L'employeur de main-d'œuvre, le patron moderne, n'est guère autre chose, de nos jours, qu'une sorte d'intendant qui gagne sa vie en appliquant une politique qui lui est dictée par la Finance, son maître. Il est probablement inconscient de ce fait, et il affirmera peut-être en toute bonne foi que sa politique lui est personnelle. Cela peut paraître vrai ; mais il y a deux choses qu'il ne faut point perdre de vue :

  1. Les hommes, quels que soient leurs goûts et leurs inclinations, choisissent inévitablement les affaires ou les occupations qui leur rapportent de l'argent peu ou prou, et laissent de côté celles où il n'y a rien à gagner. Une affaire appartient à l'une ou l'autre de ces catégories selon que les banques lui consentent ou non du crédit ;

  2. Un homme, dans les affaires, doit se tracer un programme, une politique conformes à ce qu'il pense devoir lui donner un rendement profitable ; et ceci encore est déterminé en direction et en volume par le crédit qu'il obtiendra.

L'on peut, par des moyens politiques ou autres, déposséder le patron, le chef d'entreprise, du capital qu'il dit être le sien, sans rien changer à la politique qu'il poursuit. L'on peut nationaliser l'industrie, nationaliser la banque même. Mais tant que les canons de la Finance moderne seront observés et tenus pour infaillibles, les maux que l'on identifie avec le capitalisme subsisteront. Et le canon de la Finance moderne responsable de tout le mal est celui qui veut que tous les frais de la production soient récupérés dans les prix.

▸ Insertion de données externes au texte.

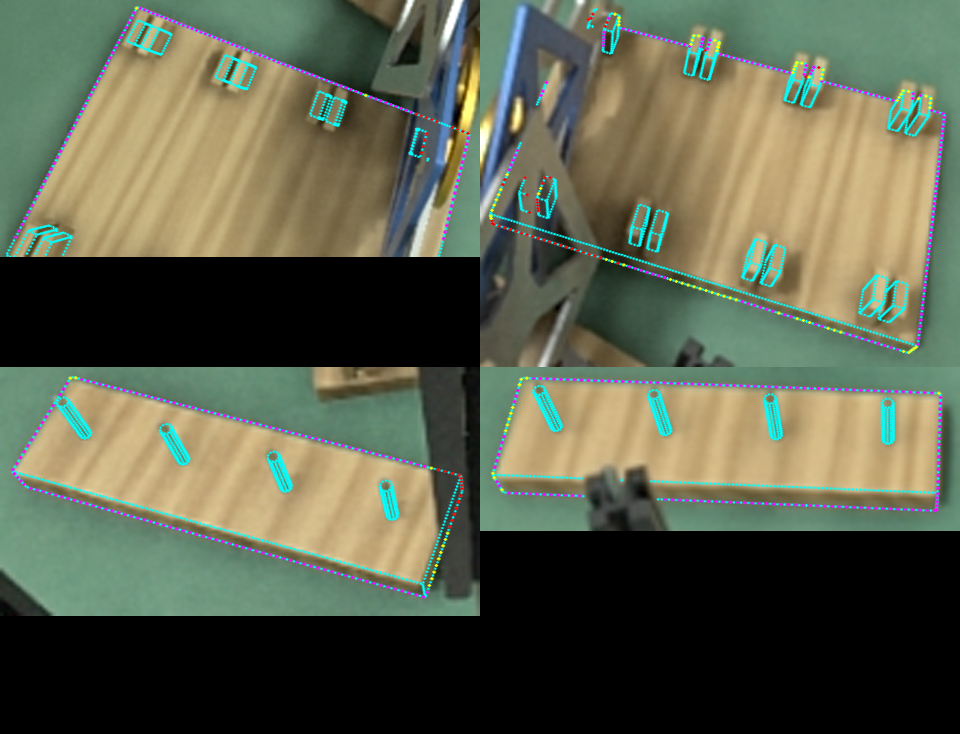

C'est un axiome financier et commercial qu'il faut combattre et détruire. A aucun moment il n'existe suffisamment d'argent dans la poche du consommateur pour payer tous les frais en entier, étant donné qu'une bonne partie de ces frais consiste en dépenses passées. En acceptant cet axiome erroné, nous devons logiquement en accepter tout ce qui en découle : commerce déprimé, grèves et troubles, chômage, pauvreté, guerre, toute la trame des problèmes sociaux et politiques qui sont le cauchemar du monde.

Un travail acharné, la bonne volonté, le sacrifice, l'économie, l'épargne, — tous remèdes présumés tenus en haute estime par la Presse et les orateurs officiels du Parlement, — sont sans pouvoir aucun pour guérir ce qui est, après tout, une erreur de comptabilité, car toute Finance n'est autre chose que de la comptabilité.

Des entrées incorrectes ont détruit l'équilibre de la balance entre les prix et le pouvoir d'achat.

Seules, des entrées nouvelles, destinées à corriger ces erreurs, peuvent restaurer cet équilibre avec, bien entendu, les opérations financières pour lesquelles ces entrées seront faites.